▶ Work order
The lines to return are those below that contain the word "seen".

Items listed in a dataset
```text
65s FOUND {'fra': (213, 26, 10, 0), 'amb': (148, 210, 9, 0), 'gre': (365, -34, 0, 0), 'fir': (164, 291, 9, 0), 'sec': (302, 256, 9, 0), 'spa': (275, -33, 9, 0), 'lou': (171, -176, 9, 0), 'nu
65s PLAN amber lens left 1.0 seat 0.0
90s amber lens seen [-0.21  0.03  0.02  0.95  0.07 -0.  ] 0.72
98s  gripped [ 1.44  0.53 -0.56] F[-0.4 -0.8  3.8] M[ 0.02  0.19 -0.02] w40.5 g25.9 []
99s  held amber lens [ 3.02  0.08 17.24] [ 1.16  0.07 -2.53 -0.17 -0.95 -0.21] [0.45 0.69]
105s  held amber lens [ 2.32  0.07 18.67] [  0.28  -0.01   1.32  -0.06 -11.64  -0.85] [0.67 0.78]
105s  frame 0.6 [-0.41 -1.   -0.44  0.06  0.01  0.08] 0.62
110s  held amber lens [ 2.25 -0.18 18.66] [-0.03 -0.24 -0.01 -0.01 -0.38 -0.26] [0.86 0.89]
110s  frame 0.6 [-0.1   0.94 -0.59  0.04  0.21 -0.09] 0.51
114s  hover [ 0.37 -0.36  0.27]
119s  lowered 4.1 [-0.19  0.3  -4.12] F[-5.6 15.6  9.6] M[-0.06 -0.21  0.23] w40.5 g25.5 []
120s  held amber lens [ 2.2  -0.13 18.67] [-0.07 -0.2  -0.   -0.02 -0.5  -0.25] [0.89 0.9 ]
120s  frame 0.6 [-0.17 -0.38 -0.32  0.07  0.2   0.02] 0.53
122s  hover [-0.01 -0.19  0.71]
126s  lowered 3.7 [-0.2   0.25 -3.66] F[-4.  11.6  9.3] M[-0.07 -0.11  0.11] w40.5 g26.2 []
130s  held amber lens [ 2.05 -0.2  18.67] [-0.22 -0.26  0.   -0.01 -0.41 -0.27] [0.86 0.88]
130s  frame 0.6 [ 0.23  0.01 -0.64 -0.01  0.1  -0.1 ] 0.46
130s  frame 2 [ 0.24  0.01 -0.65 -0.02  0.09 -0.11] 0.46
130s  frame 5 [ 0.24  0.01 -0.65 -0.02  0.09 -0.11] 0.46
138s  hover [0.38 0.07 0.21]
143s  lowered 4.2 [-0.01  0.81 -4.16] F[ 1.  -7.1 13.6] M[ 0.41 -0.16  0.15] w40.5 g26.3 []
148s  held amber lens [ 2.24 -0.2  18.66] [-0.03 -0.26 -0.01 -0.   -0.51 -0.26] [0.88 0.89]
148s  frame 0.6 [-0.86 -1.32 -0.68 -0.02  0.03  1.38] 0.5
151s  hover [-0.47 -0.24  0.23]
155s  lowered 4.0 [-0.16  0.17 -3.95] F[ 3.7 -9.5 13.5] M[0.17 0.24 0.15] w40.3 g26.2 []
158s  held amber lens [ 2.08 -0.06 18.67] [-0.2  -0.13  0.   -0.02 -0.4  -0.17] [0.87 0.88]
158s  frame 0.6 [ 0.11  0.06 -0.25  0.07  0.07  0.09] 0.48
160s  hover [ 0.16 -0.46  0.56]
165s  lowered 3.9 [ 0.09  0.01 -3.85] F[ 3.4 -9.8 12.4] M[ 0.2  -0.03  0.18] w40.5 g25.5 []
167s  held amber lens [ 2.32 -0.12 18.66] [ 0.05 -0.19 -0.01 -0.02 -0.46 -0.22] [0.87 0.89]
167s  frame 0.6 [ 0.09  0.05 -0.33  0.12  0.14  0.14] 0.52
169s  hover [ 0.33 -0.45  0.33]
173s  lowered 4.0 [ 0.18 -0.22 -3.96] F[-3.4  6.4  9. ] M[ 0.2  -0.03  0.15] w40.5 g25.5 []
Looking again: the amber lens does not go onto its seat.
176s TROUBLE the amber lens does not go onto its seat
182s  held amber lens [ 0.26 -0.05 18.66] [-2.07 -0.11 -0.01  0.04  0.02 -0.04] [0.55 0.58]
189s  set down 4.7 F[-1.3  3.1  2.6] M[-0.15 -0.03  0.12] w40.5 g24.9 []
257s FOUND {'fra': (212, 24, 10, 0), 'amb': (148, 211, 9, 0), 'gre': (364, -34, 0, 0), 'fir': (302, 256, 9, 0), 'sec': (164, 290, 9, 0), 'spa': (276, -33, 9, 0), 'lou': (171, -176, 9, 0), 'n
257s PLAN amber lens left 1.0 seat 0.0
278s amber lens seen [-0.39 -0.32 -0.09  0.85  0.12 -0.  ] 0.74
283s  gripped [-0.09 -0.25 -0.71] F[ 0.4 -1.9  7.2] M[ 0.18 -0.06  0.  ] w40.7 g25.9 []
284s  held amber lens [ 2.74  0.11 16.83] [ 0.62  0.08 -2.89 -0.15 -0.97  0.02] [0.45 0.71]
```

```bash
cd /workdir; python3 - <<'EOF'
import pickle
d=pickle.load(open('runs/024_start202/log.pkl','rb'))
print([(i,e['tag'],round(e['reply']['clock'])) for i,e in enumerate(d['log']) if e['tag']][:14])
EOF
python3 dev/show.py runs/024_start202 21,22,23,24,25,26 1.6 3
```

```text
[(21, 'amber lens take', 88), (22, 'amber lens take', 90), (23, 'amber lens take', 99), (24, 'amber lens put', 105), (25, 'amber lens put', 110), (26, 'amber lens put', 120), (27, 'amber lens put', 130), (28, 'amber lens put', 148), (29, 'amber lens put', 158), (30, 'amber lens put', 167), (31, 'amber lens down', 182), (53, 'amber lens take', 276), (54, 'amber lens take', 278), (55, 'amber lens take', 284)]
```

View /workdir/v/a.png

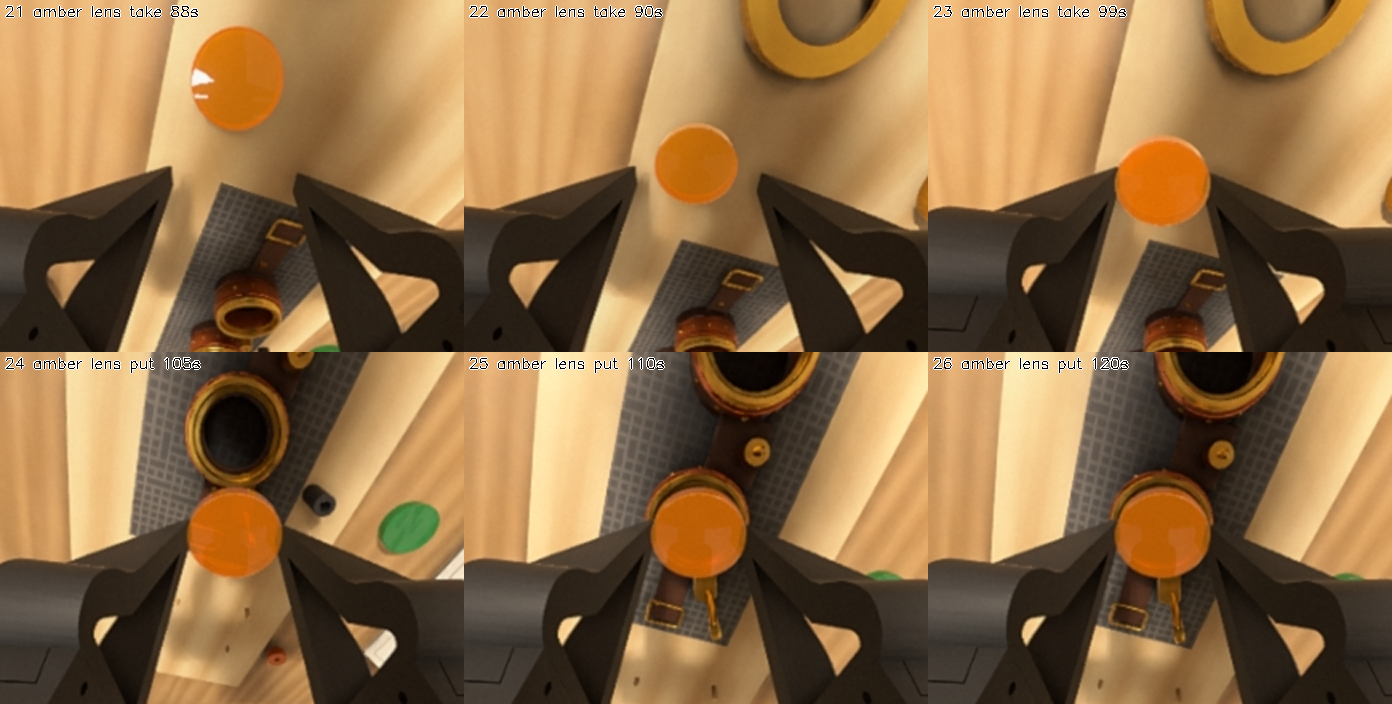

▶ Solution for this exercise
90s amber lens seen [-0.21  0.03  0.02  0.95  0.07 -0.  ] 0.72
278s amber lens seen [-0.39 -0.32 -0.09  0.85  0.12 -0.  ] 0.74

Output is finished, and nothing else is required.